Again, this is all about finishing it wrapping up and walking away. Of course, that begs the question of who’s going to take care of the stuff we built, when we’ve moved on to the next deal, or the next customer the next situation. But all of the push all the incentive here is to get it done, check the box, wrap it up, send it off, and move on to the next thing. We measure time, we measure effort, and we measure cost spent.
Perfectly straightforward. And I’ll just ask anybody who’s from this side of the house that this is completely obvious to do a hand raise or you know, whatever the signal is on on, zoom here to show that you’re with me. Okay, Brad’s there. All right, Elena’s there, good, Jack? Right. This is how half of our company thinks, right? No surprise Joe’s there marks they’re good. Okay. So there’s a set of arguments that the engineering and product side of the house presents, when I as a salesperson and enterprise salesperson, bring a deal in?
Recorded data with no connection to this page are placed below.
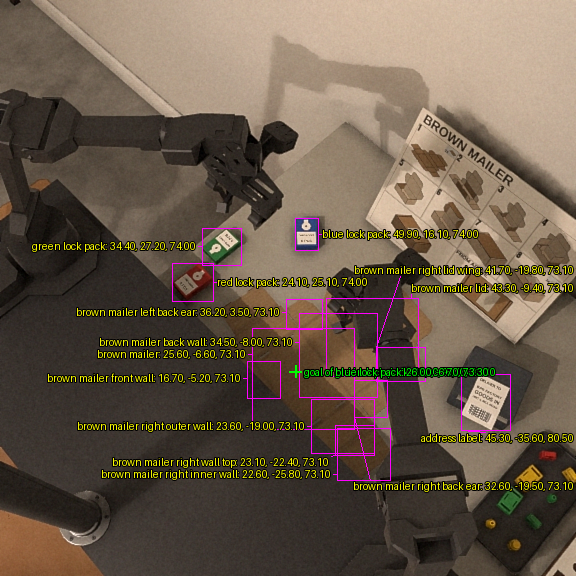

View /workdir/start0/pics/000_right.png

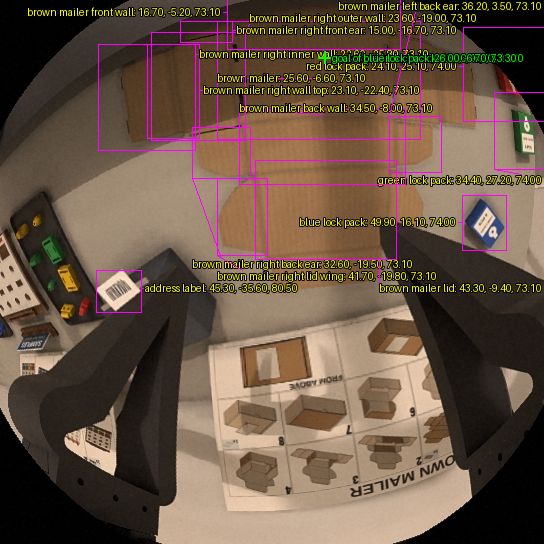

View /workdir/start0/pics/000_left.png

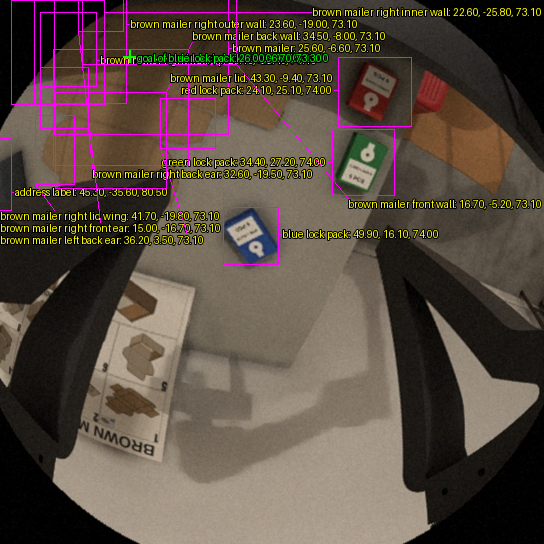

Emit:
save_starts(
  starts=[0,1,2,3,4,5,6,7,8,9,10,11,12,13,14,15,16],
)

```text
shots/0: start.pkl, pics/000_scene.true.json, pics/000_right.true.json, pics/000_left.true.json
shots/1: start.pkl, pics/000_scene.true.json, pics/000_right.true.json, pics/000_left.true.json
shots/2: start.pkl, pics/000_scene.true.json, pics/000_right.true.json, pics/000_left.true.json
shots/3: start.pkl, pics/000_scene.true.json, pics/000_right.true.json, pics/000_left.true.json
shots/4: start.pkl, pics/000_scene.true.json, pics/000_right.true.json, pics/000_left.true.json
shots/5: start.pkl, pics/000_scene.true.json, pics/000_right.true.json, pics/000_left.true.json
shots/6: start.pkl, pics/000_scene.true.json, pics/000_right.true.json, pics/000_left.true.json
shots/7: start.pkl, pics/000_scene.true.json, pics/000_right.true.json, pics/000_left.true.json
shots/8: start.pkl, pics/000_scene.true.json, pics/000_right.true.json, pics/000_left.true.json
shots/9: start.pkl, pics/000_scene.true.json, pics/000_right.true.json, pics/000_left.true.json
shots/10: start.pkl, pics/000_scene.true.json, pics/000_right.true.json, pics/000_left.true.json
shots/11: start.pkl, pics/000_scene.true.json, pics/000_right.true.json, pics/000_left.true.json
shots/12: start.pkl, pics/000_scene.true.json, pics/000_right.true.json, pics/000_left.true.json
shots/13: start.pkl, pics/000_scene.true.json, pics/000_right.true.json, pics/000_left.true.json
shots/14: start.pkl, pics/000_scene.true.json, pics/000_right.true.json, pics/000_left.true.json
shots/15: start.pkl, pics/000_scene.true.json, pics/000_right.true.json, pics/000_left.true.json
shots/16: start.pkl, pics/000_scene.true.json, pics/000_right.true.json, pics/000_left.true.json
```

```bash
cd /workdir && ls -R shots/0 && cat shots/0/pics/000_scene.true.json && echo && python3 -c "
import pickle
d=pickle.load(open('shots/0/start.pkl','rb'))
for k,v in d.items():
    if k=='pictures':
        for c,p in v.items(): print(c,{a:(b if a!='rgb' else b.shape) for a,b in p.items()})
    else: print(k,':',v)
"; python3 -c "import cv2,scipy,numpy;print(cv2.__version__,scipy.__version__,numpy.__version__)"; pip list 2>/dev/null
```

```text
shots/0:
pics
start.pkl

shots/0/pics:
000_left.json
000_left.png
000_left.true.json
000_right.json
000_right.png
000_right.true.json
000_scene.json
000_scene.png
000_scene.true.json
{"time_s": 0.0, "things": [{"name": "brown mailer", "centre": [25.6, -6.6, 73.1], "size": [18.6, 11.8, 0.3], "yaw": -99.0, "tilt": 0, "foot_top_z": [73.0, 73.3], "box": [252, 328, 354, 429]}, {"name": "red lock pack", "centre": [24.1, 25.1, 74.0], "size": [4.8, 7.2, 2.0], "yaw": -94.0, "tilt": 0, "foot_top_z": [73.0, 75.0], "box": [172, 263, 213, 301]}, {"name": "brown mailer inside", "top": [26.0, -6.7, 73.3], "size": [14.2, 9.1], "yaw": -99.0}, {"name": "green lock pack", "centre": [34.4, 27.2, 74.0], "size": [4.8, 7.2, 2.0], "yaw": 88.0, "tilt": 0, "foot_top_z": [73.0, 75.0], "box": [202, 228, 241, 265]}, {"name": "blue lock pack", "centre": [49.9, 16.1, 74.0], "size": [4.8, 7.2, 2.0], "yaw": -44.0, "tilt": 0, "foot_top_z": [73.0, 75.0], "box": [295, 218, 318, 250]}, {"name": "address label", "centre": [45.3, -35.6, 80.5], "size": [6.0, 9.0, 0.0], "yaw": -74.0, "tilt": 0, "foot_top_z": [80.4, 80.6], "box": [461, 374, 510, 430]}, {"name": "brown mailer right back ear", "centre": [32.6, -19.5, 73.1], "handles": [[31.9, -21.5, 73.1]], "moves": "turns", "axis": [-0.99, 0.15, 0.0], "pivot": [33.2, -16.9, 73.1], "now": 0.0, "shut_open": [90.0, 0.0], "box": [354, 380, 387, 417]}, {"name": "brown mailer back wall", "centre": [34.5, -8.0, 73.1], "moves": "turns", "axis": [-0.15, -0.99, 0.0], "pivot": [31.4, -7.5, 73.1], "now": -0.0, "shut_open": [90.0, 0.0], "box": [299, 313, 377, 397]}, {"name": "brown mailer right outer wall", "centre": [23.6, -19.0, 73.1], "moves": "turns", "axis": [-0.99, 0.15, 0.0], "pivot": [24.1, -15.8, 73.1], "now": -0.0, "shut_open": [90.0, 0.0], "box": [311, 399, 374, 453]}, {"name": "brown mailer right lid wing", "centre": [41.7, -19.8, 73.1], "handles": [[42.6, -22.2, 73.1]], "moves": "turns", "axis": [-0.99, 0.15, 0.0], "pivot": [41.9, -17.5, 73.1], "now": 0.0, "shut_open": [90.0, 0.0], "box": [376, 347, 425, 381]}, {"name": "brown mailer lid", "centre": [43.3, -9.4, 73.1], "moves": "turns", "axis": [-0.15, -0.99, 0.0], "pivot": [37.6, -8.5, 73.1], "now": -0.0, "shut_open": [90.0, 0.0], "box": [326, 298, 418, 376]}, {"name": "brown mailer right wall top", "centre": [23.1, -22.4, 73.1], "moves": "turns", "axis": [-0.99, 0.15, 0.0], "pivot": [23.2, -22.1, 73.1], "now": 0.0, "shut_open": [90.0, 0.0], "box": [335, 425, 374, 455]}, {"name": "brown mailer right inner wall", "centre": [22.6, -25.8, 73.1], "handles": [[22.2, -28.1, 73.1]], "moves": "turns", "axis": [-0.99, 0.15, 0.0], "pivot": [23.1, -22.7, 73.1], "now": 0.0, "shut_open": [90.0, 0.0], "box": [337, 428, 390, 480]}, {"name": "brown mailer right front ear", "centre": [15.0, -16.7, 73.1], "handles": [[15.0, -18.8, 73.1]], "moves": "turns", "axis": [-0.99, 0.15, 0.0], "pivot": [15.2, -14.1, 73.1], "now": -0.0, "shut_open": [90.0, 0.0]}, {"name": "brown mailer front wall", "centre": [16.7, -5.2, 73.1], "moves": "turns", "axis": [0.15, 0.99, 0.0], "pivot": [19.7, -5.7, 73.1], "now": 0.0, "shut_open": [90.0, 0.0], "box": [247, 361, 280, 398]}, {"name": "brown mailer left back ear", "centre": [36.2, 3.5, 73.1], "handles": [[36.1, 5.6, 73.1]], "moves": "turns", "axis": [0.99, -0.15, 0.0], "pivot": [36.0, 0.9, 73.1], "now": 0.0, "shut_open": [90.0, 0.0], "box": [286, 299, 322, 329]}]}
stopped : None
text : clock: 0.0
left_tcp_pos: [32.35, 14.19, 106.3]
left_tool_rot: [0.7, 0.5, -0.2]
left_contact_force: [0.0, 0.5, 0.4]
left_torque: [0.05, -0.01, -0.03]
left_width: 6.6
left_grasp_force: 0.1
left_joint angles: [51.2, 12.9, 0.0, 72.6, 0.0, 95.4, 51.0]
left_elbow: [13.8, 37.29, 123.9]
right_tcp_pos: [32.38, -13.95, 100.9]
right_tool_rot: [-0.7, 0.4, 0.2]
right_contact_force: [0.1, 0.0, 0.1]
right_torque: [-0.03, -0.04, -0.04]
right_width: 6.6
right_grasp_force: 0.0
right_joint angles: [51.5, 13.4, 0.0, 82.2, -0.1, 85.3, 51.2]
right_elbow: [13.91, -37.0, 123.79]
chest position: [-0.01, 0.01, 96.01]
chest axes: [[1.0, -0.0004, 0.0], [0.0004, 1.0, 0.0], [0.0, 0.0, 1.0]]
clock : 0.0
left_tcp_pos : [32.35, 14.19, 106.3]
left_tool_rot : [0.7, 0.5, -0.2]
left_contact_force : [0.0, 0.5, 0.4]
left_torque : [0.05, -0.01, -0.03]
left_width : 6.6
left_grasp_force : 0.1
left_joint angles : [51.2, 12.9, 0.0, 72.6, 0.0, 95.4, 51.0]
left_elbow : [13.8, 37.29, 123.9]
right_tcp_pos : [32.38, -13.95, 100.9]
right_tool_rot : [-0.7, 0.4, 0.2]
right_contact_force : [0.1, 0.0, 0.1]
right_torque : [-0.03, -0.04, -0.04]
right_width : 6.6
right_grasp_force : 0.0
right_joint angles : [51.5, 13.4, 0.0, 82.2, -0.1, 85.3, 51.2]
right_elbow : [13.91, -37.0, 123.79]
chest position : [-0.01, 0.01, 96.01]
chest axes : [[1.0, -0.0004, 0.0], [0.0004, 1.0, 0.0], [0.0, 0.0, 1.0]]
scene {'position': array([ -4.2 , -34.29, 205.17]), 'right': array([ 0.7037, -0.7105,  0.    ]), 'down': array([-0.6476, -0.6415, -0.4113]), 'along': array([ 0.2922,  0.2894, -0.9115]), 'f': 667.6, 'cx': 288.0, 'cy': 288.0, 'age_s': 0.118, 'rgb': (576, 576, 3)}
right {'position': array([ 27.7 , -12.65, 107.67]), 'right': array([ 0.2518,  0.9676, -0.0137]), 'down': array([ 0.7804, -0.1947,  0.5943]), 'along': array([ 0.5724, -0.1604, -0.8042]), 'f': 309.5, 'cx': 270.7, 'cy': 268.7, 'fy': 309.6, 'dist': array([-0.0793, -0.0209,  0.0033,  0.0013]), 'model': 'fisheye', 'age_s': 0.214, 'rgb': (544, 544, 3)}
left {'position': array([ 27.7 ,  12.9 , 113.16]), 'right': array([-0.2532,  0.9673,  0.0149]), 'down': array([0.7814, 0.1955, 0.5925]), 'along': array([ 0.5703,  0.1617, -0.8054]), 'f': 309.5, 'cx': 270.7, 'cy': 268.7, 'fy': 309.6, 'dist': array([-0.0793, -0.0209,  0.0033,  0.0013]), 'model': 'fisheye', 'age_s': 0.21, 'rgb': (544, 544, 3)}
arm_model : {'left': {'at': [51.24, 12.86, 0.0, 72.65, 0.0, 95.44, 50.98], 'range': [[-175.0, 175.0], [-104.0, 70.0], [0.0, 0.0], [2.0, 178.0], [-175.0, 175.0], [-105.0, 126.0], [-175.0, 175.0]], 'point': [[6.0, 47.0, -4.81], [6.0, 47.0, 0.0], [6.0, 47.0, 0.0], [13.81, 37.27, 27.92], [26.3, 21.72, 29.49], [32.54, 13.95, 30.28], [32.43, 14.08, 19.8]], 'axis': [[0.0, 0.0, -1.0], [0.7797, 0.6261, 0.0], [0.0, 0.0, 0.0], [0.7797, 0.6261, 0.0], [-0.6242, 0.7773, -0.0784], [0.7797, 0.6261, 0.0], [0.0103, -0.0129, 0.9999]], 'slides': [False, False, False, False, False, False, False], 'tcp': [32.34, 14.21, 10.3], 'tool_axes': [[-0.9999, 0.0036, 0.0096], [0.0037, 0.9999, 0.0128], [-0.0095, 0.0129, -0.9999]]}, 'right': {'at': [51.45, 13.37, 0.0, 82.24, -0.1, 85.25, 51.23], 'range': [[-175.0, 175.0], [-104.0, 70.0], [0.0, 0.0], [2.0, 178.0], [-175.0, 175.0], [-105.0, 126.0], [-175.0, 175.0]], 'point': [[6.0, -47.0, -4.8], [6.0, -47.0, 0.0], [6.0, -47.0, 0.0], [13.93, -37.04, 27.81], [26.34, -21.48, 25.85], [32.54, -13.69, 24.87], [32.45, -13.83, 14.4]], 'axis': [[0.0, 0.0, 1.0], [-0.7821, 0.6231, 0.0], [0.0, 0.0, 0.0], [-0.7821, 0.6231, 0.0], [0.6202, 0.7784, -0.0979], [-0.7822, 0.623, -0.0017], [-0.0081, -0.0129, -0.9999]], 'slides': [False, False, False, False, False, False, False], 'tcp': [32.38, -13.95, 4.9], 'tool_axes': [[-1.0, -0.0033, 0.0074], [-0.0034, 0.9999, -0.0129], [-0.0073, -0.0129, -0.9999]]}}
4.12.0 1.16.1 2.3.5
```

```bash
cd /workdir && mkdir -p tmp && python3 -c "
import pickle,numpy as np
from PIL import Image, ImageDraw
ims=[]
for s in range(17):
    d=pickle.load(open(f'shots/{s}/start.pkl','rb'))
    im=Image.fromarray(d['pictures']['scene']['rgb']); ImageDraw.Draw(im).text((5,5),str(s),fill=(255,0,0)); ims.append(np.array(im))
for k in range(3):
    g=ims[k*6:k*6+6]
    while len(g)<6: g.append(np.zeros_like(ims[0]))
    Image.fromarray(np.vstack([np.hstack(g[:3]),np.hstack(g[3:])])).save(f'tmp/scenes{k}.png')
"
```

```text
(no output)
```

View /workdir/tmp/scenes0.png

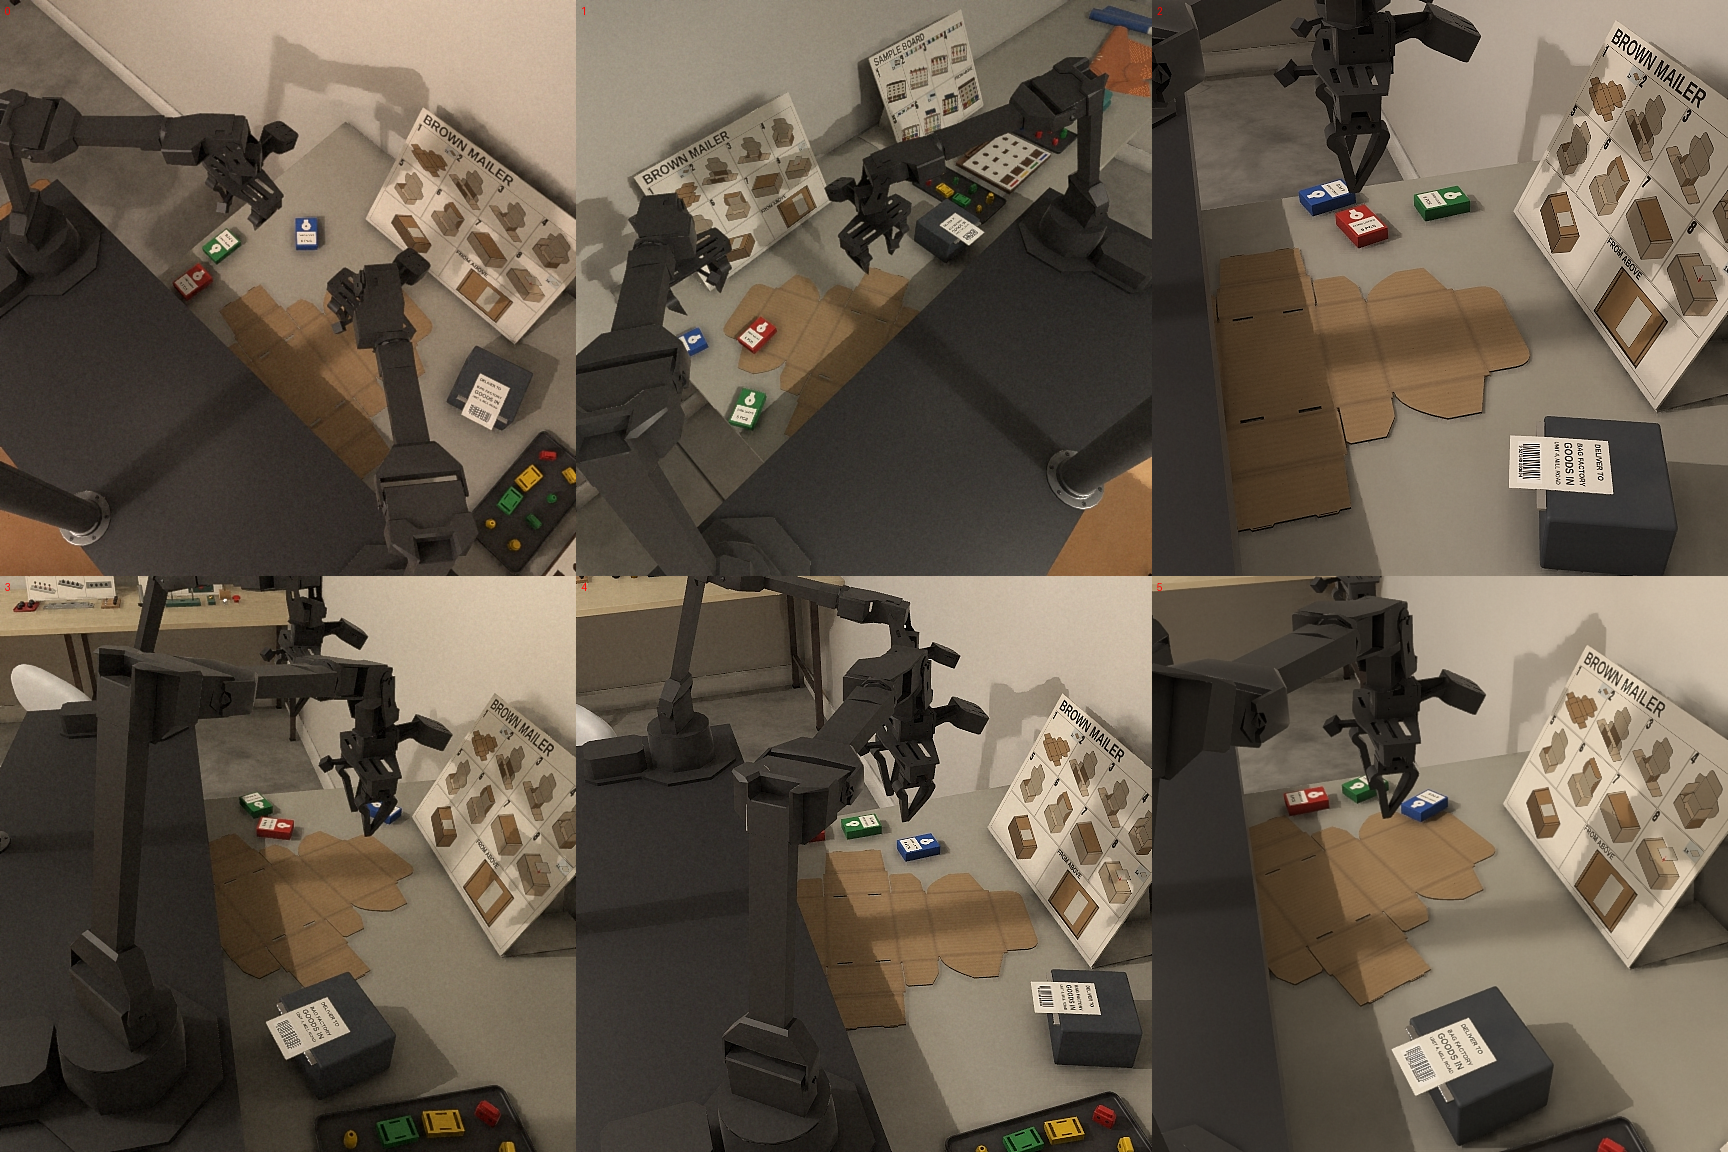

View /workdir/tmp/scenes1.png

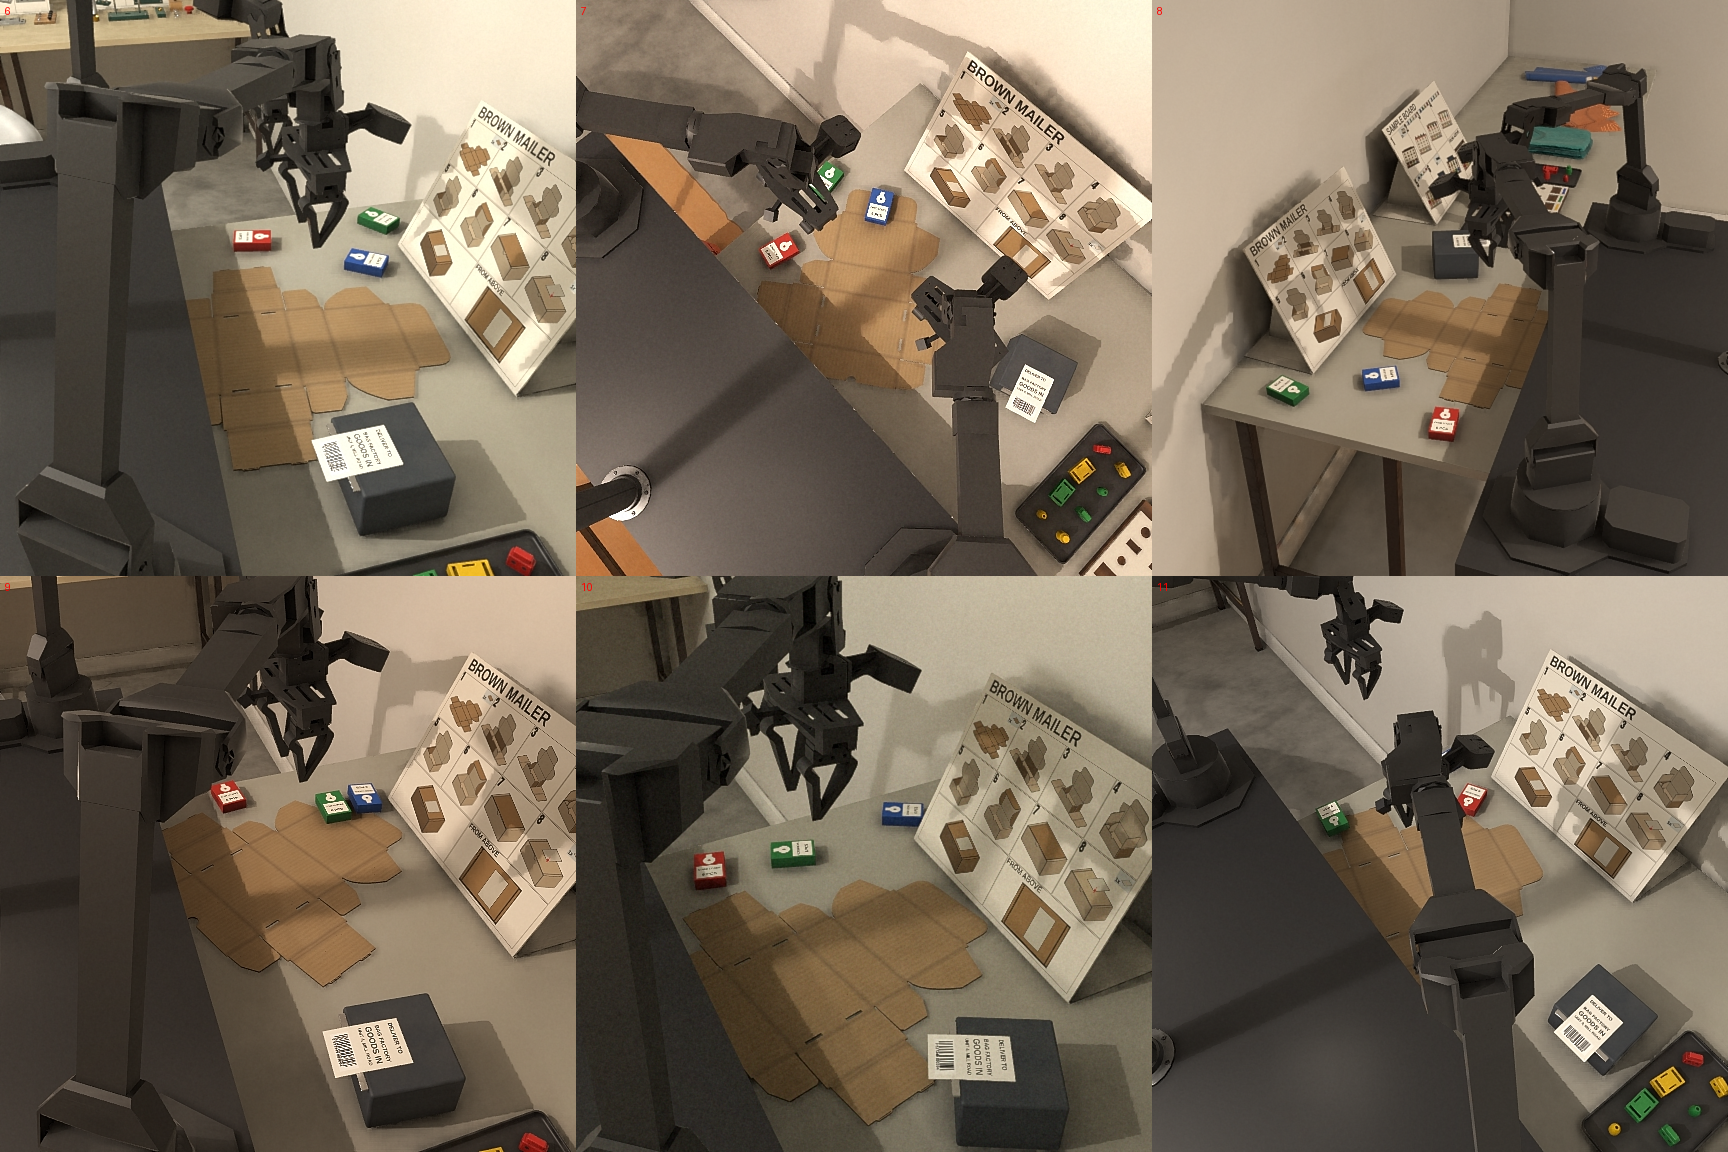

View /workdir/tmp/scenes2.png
That’s worth a lot of money that needs a couple of tiny little special things. And maybe they’re not tiny, but they’re certainly specials, and what are the what are the arguments that we get? Right? We get arguments like this, by the way, here’s, you know, from the sales side, this is what product looks like anybody who hasn’t seen this series? Let me know, I’ll send you the link. Right? So there’s a whole series of of complaints or arguments or pushback that the product engineering side presents to sales that sales pretty much ignores? Because they don’t answer the problem at hand. All right. Give me a thumbs up if you recognise any of these, right? There’s no whitespace there’s no slack and engineering, everyone is committed. There’s, there’s no one sitting around the theory that we had an engineering team eating bonbons in the kitchen, waiting for your special request is simply not true. Right.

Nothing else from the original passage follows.